Gabriel spread his legs into a fighting stance, holding his sword with both hands.

“Bant Bitterwood, you owe me gratitude, not anger. I saved the life of your son. He’s grown into a valued servant of the goddess. It will cause him tremendous grief to know you died at my hands. For his sake, put down your bow.”

Bitterwood continued to close the gap. Twenty feet away was close enough for him to feel the heat of the flaming sword against his cheeks. He knew what this being was capable of. He’d witnessed Hezekiah survive far worse injuries than anything his bow could inflict. The machine man’s strength, even injured, was ten times his own. But he also knew one further thing that this angel didn’t know—he’d watched Vendevorex disable Hezekiah in the Free City. He knew this creature’s vulnerable spot.

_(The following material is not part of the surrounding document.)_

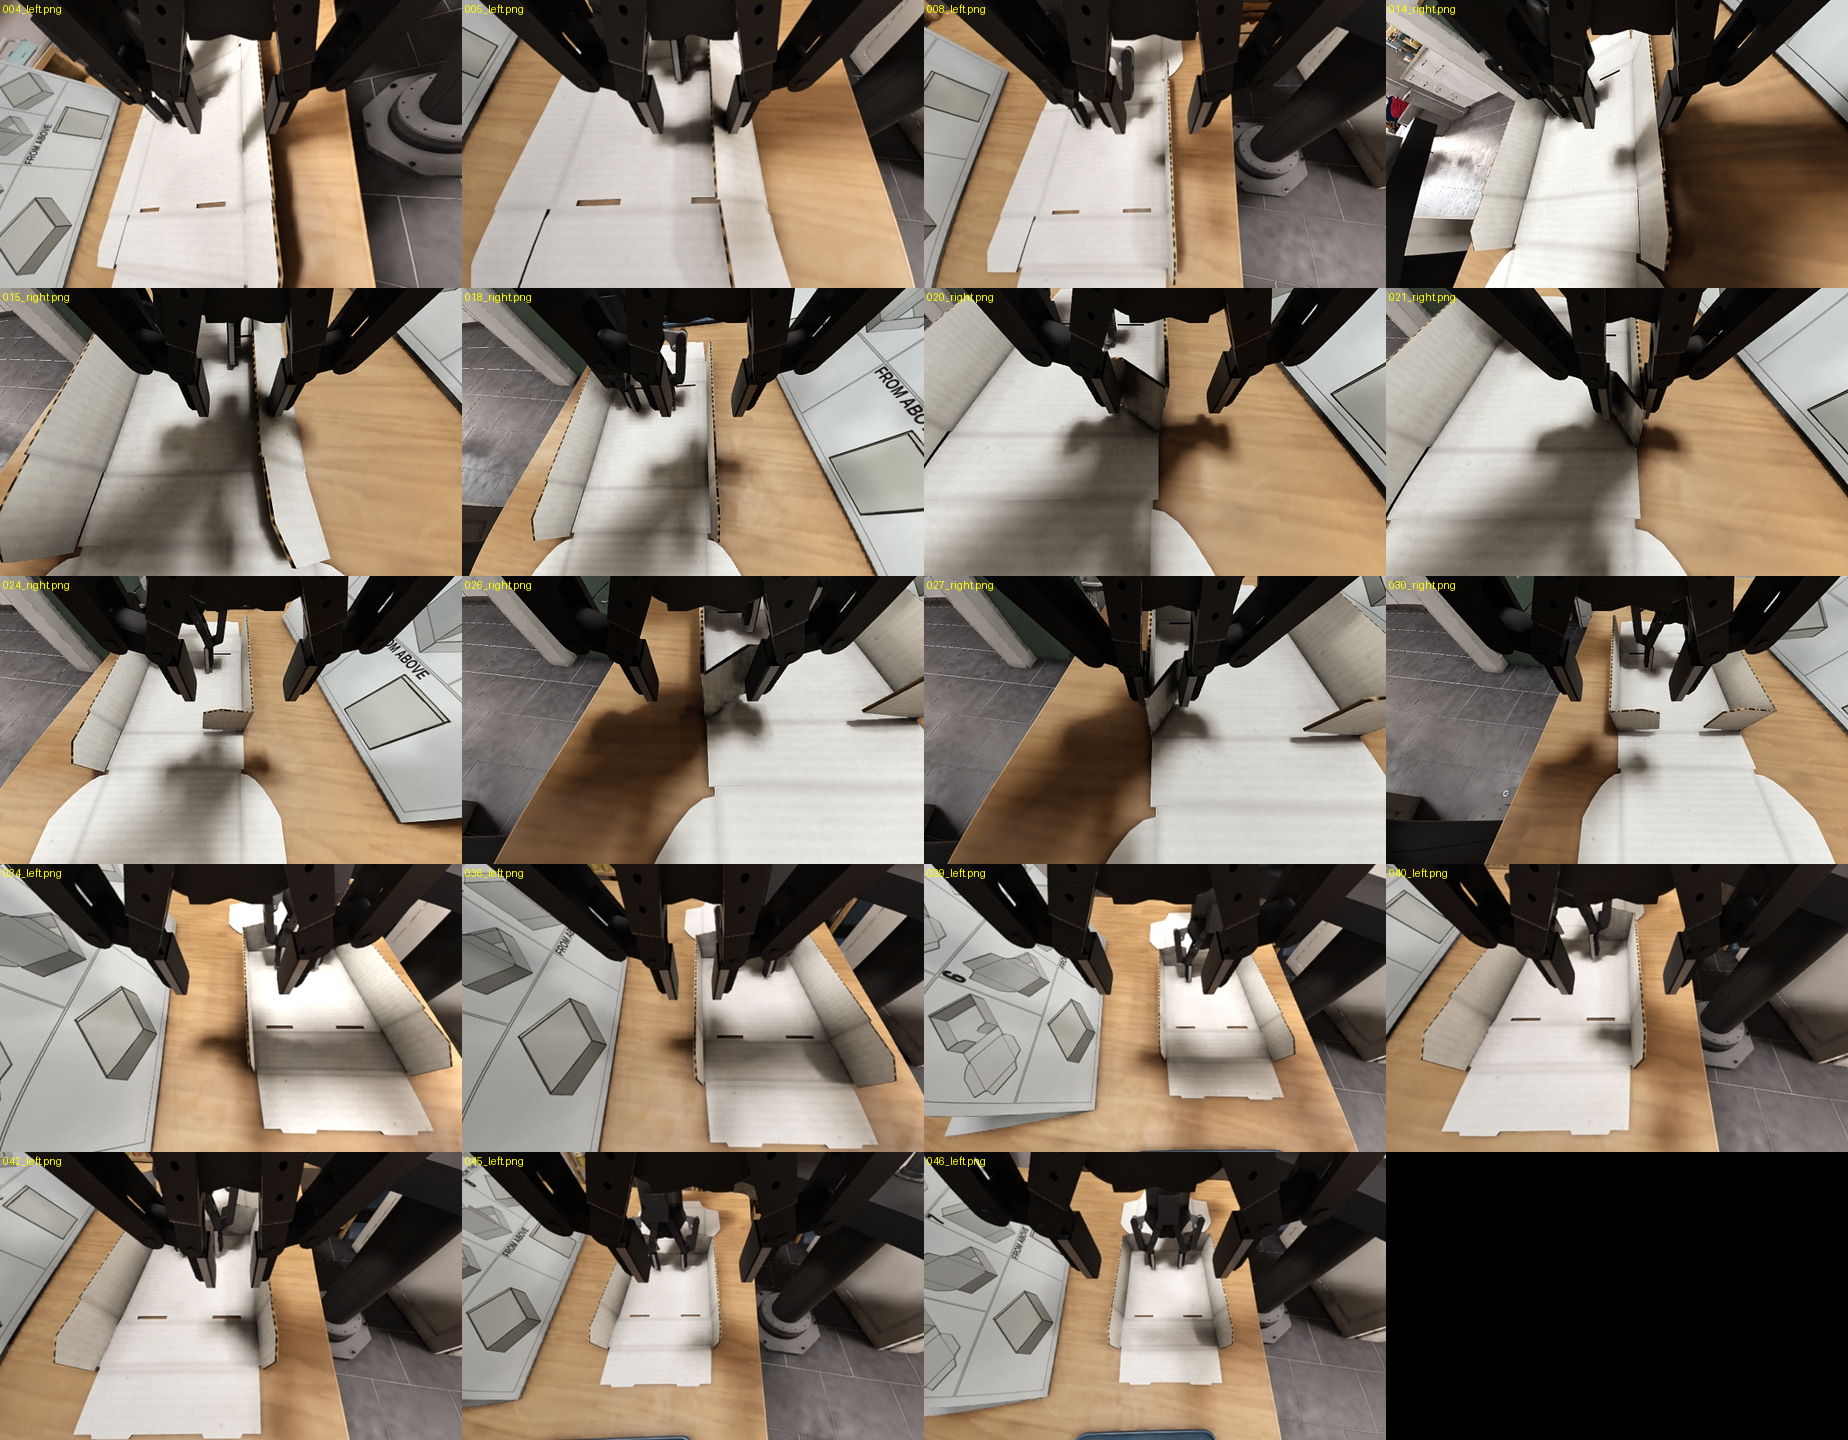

He released the bow string. The arrow crossed the gap between man and angel in a time too fast to measure, yet the angel swung his sword swiftly enough to knock the arrow aside. He then raised the flaming weapon high overhead, and lunged. Bitterwood had anticipated this gambit. He charged forward with all his speed, coming in low under Gabriel’s racing weapon, tackling the angel’s torso with his full weight.

As with Hezekiah, it wasn’t enough. Throwing himself against Gabriel was like throwing himself against stone. He found his footing and rose up, in the embrace of the angel, until his face was staring into Gabriel’s steely skull. He could see his own eyes reflected in the angel’s gleaming teeth. Gabriel calmly folded his arms around Bitterwood in a bear hug. Bitterwood reached around the machine man’s back, feeling his way up the mechanical spine to the base of the neck. He smelled burnt hair from Gabriel’s sword being so near his face; his ribs were on the verge of breaking. There was no way for him to draw a breath in the angel’s death grip.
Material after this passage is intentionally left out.